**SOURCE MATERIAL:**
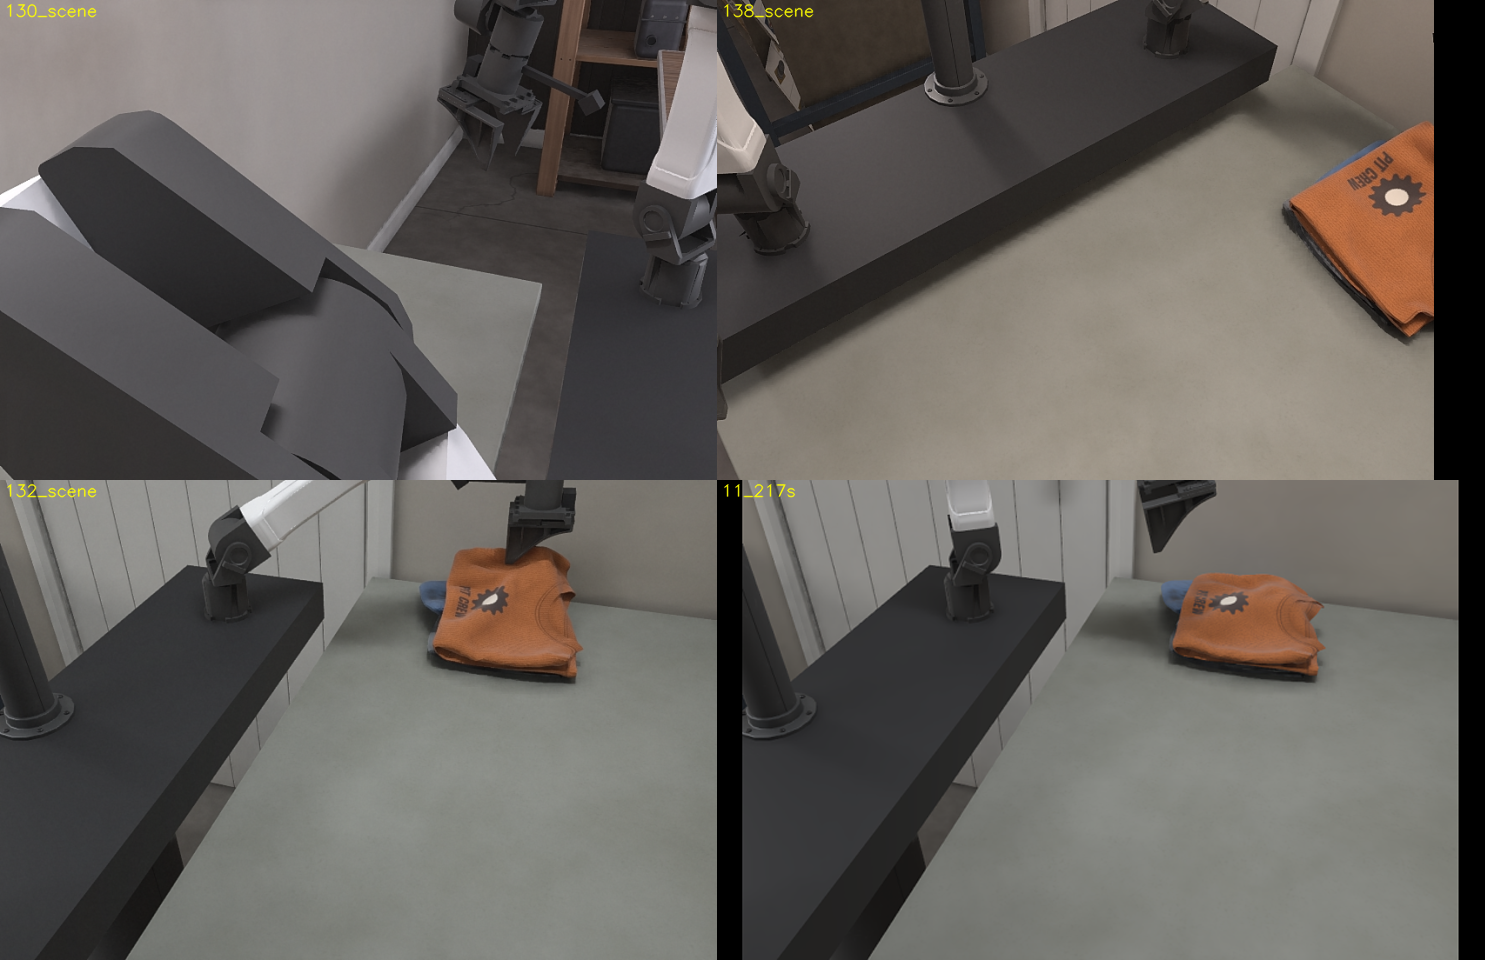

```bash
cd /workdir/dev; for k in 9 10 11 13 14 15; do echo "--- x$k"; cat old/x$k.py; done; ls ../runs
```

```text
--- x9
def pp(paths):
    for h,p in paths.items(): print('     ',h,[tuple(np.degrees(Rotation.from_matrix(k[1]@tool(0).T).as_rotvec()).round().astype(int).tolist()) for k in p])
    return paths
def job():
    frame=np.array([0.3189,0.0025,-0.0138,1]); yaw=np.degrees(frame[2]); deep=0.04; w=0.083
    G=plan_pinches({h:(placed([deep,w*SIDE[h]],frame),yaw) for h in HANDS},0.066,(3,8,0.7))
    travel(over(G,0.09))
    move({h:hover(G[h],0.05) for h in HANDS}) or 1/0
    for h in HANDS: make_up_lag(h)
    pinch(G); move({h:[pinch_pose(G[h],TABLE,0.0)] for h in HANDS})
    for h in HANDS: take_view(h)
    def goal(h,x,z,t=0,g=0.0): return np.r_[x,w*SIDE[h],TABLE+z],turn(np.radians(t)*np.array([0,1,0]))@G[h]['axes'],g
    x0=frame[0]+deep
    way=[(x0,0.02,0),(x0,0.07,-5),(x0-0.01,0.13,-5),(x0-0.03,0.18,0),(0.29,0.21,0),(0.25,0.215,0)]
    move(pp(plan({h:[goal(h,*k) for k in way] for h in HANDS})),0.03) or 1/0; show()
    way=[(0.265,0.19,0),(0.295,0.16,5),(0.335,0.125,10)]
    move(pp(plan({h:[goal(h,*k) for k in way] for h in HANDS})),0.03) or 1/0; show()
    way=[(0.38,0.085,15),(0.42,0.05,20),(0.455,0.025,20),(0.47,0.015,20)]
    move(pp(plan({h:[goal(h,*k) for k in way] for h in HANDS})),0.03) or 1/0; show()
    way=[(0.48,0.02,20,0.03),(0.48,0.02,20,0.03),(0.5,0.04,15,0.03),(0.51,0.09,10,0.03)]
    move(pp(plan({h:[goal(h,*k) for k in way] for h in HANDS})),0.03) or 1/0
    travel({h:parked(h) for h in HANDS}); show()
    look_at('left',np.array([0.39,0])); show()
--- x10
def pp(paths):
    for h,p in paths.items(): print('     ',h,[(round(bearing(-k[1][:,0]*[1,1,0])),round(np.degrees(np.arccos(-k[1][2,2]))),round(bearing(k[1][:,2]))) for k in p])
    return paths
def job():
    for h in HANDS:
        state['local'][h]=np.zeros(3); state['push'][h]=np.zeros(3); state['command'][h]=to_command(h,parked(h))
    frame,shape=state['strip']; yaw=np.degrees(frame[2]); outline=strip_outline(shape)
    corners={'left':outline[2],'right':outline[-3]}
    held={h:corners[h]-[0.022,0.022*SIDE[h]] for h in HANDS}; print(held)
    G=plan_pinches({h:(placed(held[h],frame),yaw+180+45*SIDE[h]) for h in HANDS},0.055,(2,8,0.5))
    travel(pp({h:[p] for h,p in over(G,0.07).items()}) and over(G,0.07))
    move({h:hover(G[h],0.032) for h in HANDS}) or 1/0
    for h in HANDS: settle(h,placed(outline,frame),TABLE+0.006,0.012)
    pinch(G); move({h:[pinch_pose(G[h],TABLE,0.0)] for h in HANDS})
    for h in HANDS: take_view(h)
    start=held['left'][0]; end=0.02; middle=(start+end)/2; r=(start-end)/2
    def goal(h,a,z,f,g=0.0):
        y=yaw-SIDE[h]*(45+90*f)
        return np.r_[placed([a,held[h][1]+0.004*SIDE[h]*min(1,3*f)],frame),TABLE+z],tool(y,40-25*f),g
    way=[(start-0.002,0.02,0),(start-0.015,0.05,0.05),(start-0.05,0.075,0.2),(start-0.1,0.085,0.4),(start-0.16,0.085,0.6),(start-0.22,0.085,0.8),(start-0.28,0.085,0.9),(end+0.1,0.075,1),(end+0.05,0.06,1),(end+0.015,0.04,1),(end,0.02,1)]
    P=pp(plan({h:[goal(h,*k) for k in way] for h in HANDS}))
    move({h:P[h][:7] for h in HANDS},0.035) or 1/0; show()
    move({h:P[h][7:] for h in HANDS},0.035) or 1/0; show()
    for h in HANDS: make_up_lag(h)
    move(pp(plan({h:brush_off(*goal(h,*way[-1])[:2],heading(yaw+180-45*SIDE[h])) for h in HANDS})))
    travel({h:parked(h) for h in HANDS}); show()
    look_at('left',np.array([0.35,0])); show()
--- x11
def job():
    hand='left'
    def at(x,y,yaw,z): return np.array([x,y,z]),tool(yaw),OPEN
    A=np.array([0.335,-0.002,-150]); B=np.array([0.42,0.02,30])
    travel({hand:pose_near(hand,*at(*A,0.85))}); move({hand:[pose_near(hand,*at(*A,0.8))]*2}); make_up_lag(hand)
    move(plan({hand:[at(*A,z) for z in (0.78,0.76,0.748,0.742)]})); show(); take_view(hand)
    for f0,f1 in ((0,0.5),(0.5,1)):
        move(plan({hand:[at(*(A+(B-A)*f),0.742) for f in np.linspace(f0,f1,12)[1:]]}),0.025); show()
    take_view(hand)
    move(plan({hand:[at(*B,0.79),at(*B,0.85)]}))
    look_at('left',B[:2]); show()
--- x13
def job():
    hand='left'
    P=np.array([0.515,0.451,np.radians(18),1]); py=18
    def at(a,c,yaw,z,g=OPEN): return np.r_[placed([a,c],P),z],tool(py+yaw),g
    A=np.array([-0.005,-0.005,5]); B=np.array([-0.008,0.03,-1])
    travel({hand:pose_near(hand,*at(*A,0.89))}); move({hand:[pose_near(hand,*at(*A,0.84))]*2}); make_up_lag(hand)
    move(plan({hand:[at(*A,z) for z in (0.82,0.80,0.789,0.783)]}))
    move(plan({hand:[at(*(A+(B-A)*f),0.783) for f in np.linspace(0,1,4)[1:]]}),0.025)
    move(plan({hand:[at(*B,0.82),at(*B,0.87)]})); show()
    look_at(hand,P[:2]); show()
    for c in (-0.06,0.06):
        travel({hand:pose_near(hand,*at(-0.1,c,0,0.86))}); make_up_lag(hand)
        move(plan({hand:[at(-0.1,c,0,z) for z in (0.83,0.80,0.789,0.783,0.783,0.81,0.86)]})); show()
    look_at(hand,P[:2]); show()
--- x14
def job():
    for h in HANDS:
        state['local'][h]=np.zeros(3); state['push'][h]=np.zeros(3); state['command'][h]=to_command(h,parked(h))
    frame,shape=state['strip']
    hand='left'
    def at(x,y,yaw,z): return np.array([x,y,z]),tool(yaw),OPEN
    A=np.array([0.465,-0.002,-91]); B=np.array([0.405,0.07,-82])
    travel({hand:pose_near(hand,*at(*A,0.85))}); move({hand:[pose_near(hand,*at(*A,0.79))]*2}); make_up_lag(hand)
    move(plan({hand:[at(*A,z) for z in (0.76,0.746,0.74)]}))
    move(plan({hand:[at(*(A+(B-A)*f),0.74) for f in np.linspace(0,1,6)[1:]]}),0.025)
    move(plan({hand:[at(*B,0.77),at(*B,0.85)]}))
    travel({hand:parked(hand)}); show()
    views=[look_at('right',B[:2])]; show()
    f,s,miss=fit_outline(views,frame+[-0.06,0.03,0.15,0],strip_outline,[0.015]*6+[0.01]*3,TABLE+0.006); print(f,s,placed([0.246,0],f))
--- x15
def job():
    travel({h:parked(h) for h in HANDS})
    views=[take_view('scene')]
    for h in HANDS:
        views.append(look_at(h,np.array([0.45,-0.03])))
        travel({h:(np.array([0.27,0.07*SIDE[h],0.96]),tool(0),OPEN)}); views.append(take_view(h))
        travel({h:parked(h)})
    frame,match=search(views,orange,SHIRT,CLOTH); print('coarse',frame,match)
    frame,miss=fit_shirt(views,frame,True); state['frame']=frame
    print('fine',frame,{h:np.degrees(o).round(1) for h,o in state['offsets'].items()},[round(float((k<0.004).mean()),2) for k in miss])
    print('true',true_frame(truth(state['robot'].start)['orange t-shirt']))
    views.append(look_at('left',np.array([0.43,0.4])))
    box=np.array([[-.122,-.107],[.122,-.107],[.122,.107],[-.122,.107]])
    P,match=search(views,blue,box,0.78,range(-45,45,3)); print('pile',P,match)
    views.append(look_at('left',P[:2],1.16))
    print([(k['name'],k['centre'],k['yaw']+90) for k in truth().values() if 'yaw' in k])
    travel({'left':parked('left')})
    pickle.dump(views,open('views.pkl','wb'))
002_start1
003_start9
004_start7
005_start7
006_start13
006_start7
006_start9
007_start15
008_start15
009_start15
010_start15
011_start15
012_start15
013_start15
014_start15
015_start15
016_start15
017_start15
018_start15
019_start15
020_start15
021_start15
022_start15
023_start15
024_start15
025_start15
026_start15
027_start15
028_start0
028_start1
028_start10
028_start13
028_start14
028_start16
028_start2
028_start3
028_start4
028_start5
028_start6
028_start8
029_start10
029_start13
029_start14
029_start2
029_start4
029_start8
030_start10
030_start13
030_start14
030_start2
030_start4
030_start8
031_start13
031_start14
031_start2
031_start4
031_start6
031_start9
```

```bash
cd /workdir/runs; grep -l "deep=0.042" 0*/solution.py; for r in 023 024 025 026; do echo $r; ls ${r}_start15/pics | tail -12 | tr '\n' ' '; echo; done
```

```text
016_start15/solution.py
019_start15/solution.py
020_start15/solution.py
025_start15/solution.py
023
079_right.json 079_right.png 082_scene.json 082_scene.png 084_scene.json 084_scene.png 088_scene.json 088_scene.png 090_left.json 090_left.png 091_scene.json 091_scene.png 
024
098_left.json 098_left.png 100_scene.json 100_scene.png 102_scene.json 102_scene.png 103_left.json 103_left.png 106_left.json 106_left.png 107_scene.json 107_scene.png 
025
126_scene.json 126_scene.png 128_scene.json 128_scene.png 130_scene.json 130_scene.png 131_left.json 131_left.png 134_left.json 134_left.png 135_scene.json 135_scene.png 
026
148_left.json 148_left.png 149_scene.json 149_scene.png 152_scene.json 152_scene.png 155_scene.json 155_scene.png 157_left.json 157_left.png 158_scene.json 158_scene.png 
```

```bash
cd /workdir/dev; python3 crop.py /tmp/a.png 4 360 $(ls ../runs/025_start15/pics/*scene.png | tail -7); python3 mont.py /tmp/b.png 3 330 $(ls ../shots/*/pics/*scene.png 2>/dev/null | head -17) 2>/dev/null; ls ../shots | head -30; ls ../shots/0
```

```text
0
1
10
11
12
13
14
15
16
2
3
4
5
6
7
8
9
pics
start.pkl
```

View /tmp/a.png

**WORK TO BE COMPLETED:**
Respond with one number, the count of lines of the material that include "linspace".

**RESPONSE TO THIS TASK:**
3